A few metal things could be identified, but not salvaged – the base for our Christmas tree stand, the skeleton of the hammock I got for my birthday one year that I used to lie in the early morning sun and listen to podcasts, the kids’ bikes.

Taking the advice of smarter people, we didn’t touch anything. That will likely happen today, Friday. It’s supposed to rain soon, and we want to get into the ruins and sift before it turns into sludge. So we got some free PPE from the County and the Red Cross, and will go play scavenger in our own stuff. I doubt we’ll find anything, but you never know. One neighbor found a Christmas ornament of ours that survived, a piece of Polish pottery that somehow made the trip from the attic to the burning ground without shattering. There have been some other nice stories about people finding wedding rings and inspirational signs and things. But it looks bad, and if we find anything, it’ll be a nice surprise.

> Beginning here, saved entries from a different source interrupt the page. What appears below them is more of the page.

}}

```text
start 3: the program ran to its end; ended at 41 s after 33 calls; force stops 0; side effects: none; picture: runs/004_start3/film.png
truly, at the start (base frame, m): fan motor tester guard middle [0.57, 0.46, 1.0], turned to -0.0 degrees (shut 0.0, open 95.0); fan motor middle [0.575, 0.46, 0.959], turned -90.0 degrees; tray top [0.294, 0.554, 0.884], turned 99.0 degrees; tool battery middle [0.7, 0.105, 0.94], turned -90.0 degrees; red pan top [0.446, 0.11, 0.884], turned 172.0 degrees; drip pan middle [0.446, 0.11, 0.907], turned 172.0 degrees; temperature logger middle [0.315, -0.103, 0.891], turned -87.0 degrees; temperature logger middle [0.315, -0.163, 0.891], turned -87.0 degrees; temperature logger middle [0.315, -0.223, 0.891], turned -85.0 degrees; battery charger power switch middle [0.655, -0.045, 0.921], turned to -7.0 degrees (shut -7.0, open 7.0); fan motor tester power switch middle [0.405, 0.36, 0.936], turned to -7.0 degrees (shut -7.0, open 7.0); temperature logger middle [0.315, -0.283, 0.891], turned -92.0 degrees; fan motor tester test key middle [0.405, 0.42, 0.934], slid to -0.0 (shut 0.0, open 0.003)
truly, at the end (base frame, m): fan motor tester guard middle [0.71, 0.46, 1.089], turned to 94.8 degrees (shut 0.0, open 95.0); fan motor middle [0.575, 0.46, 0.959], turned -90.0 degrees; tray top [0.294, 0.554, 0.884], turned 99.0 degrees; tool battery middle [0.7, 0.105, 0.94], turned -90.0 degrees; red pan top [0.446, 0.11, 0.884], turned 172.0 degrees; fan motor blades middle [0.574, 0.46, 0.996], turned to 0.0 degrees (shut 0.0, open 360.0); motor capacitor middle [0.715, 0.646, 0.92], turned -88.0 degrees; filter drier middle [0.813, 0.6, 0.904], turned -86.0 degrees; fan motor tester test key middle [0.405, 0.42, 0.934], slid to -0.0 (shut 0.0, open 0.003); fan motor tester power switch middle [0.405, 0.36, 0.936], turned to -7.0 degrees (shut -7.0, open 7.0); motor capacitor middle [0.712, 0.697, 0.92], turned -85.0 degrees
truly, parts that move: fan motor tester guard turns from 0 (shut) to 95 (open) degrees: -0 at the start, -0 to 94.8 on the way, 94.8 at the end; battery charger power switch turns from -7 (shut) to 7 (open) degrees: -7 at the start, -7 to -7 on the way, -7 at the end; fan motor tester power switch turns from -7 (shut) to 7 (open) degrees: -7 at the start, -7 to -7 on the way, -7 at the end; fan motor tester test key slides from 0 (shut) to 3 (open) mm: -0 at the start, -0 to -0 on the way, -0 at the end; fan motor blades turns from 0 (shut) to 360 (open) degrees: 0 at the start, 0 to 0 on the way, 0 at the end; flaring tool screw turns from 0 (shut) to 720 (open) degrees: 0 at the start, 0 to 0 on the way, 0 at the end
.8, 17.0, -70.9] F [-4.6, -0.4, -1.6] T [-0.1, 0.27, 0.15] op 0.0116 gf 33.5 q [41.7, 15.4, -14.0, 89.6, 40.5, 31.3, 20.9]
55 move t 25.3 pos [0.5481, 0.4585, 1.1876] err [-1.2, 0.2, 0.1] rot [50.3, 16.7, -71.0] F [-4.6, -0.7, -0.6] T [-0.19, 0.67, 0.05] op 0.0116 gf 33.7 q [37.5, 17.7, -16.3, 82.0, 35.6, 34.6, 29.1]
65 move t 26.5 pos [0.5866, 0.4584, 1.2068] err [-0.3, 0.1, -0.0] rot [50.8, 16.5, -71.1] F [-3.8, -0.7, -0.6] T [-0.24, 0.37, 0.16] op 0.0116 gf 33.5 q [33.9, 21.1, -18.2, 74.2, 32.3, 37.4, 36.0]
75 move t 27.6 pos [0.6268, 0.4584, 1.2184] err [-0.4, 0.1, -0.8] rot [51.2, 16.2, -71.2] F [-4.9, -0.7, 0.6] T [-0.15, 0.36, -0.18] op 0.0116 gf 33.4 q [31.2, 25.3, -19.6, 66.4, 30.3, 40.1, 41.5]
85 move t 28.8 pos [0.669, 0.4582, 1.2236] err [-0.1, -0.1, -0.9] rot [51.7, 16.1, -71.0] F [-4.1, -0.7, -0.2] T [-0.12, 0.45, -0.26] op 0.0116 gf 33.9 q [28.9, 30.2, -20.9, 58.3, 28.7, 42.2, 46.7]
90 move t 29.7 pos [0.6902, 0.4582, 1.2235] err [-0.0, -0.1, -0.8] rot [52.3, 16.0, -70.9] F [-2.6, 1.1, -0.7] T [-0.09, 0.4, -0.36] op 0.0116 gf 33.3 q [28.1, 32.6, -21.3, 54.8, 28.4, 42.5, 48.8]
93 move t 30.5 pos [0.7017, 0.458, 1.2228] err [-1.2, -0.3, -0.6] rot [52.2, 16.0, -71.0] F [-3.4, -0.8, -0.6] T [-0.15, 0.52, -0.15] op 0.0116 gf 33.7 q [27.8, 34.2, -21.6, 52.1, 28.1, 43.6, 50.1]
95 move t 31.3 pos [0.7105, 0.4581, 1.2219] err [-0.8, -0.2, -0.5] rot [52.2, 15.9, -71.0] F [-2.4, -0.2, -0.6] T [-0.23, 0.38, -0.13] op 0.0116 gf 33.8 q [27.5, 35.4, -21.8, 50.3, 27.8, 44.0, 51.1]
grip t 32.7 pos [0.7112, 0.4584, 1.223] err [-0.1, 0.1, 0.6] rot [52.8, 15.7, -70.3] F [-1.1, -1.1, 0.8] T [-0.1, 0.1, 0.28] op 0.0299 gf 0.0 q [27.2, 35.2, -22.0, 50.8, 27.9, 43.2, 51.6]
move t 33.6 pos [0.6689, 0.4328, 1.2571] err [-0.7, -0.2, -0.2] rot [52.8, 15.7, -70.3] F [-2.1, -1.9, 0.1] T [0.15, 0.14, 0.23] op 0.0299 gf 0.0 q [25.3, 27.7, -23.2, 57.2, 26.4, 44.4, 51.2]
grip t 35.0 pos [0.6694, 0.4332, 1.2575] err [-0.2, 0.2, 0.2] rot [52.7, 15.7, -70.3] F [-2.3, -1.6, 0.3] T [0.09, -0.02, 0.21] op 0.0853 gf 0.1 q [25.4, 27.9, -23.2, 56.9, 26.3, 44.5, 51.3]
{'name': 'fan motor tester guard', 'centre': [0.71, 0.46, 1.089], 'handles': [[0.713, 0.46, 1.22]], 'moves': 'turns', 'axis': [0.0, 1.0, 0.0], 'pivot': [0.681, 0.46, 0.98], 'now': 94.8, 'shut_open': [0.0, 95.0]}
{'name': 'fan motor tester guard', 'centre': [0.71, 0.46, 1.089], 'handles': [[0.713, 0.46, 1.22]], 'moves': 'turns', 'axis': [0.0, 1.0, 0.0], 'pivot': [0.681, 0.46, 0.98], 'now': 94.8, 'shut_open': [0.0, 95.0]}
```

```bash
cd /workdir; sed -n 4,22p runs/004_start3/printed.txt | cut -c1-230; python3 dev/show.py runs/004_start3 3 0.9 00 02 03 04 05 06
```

It’s even more desolate at night, a neighborhood once bustling with families and love that’s now unlivable. No light, no movement, no people. The standing houses are yellow tagged – they were spared but not habitable for the moment. And it’s going to be that way for months, most likely. Nobody knows when the disaster abatement is going to start, when the wreckage will be removed, and when anyone is going to be able to even start rebuilding. Or how much it will cost, or who will have the financial capability to do it. It’s a complete mystery, and until it’s solved, all that will remain is the desolation.

When we got back, I wiped my house off my shoes and went inside.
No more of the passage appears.